Tilt: optimizing France's electricity grid

As electrification and renewables grow, the grid needs to adapt.

Biography:

Romain Serres is the co-founder of Tilt, a French energy startup. Tilt’s software helps electricity utilities (who sell/distribute electricity) predict demand and run more efficient, cleaner operations. On the other hand, it helps electricity consumers predict their consumption and lower their bill. Tilt just raised a $5M seed round.

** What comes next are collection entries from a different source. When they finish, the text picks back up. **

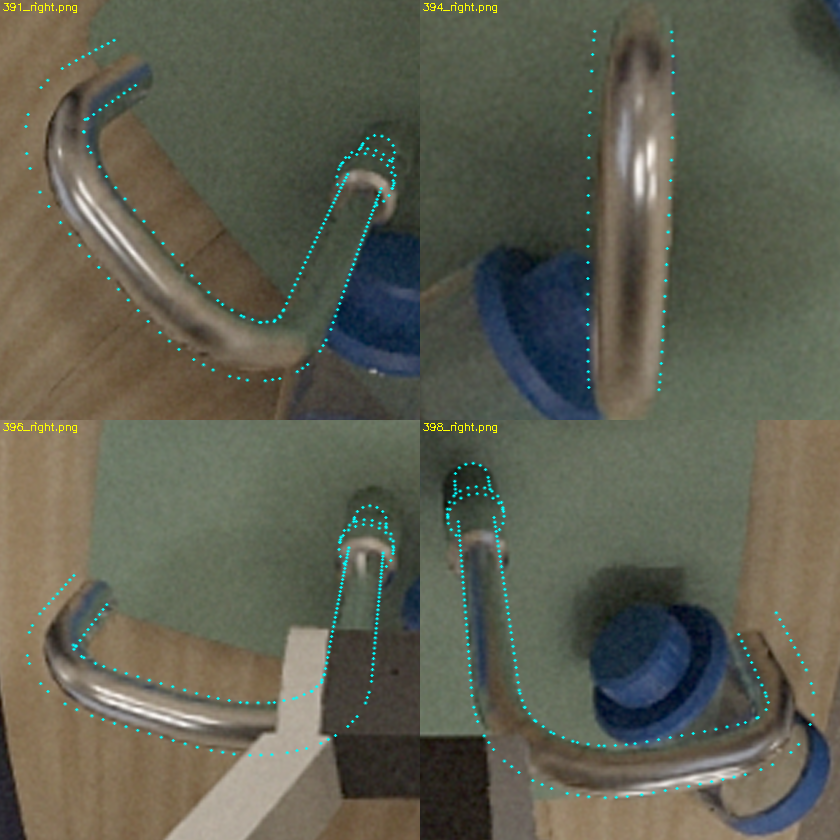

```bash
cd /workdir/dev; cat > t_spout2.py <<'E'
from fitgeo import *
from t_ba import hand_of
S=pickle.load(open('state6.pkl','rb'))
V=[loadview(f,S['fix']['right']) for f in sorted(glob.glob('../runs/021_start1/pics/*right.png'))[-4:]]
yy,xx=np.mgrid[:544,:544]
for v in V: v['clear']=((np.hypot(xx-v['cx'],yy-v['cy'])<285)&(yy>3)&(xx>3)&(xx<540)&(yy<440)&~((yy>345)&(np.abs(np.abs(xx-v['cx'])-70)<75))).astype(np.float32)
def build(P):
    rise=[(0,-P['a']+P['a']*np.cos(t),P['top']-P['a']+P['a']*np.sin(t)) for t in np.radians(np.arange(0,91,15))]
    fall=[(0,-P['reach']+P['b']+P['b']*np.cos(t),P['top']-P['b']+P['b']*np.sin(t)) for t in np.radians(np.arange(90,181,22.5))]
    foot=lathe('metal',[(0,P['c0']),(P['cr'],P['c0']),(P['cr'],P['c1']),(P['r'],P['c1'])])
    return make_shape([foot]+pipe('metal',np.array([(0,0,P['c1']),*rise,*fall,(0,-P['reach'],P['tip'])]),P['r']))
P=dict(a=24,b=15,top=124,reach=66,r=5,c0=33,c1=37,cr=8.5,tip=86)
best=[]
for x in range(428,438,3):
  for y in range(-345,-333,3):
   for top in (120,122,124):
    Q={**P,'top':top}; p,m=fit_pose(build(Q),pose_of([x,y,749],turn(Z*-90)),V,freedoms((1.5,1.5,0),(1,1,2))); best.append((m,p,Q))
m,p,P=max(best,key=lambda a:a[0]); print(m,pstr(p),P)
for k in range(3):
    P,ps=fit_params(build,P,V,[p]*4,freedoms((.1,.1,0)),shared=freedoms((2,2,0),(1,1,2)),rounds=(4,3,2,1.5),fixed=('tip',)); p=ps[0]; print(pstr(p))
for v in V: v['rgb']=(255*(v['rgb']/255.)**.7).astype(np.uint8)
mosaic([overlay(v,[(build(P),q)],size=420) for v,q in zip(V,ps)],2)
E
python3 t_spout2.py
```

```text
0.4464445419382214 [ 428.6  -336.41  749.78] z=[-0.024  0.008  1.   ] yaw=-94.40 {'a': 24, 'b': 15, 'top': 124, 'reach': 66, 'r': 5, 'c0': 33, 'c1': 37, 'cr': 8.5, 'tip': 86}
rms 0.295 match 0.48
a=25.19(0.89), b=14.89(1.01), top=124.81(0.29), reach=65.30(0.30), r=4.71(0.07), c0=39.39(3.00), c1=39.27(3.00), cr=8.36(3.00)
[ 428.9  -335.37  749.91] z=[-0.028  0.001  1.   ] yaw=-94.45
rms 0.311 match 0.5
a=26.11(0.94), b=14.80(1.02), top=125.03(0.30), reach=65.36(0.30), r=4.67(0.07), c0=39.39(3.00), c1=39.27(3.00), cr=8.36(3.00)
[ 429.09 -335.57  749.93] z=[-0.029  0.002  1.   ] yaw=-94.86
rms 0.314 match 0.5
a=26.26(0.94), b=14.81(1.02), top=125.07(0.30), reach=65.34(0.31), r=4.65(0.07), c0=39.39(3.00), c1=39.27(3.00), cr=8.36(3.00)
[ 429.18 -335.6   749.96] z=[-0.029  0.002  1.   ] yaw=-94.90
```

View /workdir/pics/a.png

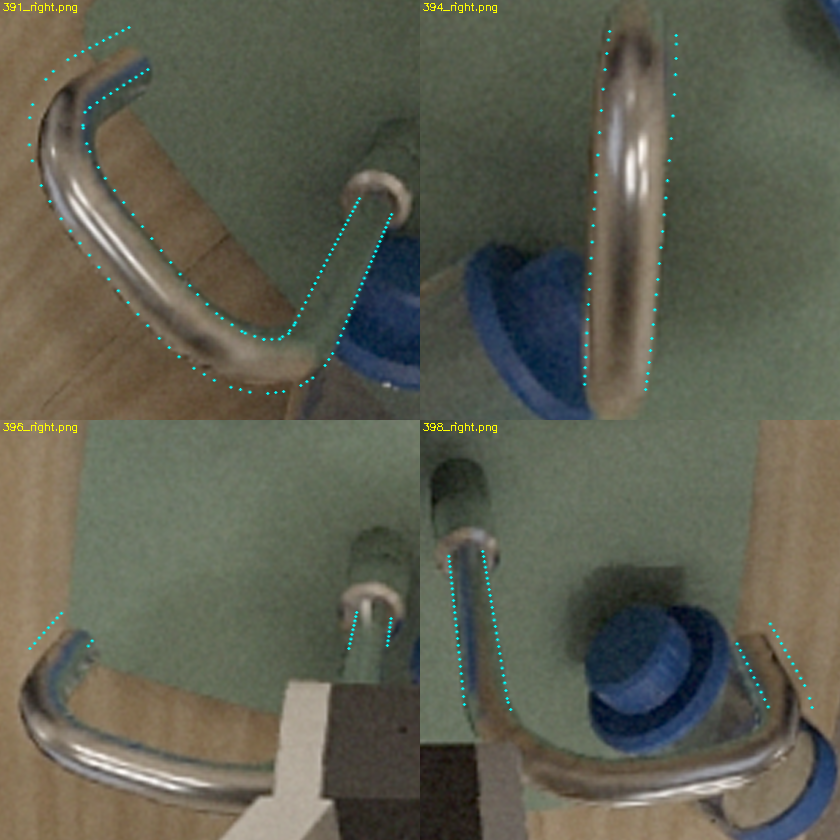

Prior to Tilt, Romain worked as a data scientist at French carpooling startup Blablacar and co-founded Kiro, a healthtech startup. He holds a master’s degree from Arts & Métiers (in France) and Columbia (in the USA).

His master's thesis analyzed how the state of New York used machine learning in its electricity grid operations.

Your previous startup leveraged AI in the health space. Tilt does so in the electricity space. What differences do you see between building AI for health versus for electricity?

The type of data you’re working with is different. Health data is text-heavy, whereas electricity consumption is numbers-heavy. That changes how you build your AI. With electricity,  you want your AI to predict what the next number (KWh or MWh) of consumption will be, depending on the variables it’s ingesting (ex: weather forecasts).

Health and electricity are similar in that AI adoption has lagged on both, because the risk associated with mistakes is high. If Google’s AI hallucinates when summarizing your Google search, no one gets hurt. If an AI hallucinates when summarizing your blood tests’ results, that’s a serious problem. It’s the same for electricity: if your grid breaks down because your AI messed it up, pandemonium ensues. 

In both sectors, AI founders have to explain how many more mistakes humans make compared to AI, rather than justifying the AI’s mistakes. It’s like self-driving cars. Even if we statistically prove they are safer than human drivers, the lack of agency associated with self-driving cars crashing renders the leap scary. 

What problem is Tilt solving?

A country has energy needs (for industry, mobility, appliances…) for which it taps multiple energy sources. These sources include fossil fuels (coal, gas, oil), as well as nuclear, renewables…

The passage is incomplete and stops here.